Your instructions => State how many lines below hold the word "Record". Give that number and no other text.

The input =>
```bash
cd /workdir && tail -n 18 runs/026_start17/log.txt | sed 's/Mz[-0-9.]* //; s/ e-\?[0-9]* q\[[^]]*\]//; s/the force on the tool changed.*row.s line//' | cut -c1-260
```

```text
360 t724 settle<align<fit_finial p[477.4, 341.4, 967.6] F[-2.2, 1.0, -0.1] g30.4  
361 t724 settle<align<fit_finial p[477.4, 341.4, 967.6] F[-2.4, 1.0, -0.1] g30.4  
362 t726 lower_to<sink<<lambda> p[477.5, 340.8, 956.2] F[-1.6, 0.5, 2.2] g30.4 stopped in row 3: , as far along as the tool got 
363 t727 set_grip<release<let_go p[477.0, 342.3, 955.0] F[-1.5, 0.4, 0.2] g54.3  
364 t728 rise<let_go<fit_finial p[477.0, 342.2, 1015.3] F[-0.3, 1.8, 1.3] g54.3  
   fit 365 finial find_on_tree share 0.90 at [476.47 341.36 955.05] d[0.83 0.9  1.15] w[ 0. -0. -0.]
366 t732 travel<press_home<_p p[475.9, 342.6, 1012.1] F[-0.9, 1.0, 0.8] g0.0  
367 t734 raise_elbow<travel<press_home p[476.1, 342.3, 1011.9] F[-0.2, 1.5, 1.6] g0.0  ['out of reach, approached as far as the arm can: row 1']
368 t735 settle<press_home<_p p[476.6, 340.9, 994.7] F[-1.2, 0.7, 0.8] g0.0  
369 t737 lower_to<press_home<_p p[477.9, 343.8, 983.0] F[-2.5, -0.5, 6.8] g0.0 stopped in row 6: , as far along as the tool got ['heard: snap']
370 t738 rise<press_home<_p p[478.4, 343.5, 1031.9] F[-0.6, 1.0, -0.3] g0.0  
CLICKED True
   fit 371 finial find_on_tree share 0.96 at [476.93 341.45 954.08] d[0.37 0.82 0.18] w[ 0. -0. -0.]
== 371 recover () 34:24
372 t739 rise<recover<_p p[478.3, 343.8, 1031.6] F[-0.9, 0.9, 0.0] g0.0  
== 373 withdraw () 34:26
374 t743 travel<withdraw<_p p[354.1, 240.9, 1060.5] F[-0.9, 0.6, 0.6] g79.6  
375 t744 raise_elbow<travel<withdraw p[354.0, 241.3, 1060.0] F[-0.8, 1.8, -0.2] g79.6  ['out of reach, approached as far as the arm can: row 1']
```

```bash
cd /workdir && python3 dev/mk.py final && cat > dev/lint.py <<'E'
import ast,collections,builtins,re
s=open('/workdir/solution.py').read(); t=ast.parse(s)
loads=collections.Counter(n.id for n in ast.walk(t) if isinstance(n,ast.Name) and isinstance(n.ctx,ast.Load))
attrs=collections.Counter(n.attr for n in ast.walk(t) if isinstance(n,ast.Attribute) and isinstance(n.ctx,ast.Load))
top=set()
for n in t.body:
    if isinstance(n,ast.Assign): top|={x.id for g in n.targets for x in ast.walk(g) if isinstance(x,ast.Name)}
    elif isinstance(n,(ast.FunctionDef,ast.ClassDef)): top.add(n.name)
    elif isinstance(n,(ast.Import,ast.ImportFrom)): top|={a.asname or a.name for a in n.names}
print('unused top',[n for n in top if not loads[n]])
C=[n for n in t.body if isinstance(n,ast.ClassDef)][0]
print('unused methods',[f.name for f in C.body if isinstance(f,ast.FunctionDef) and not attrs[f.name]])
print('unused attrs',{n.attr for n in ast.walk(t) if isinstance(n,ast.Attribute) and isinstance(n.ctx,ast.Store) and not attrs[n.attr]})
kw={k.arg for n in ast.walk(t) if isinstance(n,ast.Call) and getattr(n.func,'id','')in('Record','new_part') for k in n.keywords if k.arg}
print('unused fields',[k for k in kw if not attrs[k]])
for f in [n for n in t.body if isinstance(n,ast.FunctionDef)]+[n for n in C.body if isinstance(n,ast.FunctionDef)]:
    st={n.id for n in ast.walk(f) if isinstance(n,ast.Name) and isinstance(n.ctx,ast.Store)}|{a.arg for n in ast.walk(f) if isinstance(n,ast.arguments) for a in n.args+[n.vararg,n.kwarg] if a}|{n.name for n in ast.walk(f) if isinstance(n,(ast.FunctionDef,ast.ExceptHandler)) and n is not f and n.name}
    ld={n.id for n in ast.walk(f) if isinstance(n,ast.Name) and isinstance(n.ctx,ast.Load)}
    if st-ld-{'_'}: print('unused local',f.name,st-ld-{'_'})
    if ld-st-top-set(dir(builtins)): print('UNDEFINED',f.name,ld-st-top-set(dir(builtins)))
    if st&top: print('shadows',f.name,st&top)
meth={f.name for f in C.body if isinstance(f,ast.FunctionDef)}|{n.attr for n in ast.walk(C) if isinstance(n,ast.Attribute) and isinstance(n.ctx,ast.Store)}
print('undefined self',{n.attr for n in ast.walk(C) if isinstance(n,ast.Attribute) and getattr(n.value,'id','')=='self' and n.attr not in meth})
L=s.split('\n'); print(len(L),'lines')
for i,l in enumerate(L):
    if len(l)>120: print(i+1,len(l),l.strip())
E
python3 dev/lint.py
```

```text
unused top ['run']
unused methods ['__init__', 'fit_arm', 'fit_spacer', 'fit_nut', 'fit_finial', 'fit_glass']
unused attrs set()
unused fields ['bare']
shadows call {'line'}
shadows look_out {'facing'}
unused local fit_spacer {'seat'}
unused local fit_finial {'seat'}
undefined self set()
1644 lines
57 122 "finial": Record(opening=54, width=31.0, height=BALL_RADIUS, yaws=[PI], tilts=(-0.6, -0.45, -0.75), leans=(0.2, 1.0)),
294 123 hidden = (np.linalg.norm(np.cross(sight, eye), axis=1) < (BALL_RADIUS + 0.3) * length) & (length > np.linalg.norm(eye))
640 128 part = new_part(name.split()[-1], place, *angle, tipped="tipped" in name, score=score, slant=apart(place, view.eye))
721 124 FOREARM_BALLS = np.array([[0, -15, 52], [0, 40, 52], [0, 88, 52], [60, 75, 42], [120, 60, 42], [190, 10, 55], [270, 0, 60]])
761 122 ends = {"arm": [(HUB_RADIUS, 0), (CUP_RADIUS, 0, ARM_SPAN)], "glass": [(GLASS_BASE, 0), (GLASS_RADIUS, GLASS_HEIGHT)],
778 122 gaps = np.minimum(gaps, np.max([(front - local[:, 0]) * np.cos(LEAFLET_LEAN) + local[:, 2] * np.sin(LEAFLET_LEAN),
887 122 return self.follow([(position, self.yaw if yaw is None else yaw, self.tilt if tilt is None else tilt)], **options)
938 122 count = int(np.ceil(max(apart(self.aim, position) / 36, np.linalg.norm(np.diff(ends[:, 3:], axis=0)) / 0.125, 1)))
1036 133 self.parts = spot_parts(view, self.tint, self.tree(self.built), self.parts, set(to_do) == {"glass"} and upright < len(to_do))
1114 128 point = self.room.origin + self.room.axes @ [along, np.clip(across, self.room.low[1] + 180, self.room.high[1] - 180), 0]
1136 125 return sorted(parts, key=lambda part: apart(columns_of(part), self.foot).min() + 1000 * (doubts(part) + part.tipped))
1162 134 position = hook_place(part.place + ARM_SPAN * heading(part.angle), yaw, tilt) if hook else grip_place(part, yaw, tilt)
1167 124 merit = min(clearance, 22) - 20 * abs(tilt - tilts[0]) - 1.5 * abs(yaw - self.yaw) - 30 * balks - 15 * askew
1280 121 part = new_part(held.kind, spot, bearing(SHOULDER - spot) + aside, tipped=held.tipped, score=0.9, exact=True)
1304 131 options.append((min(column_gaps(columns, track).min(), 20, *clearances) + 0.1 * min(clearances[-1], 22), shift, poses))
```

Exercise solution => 2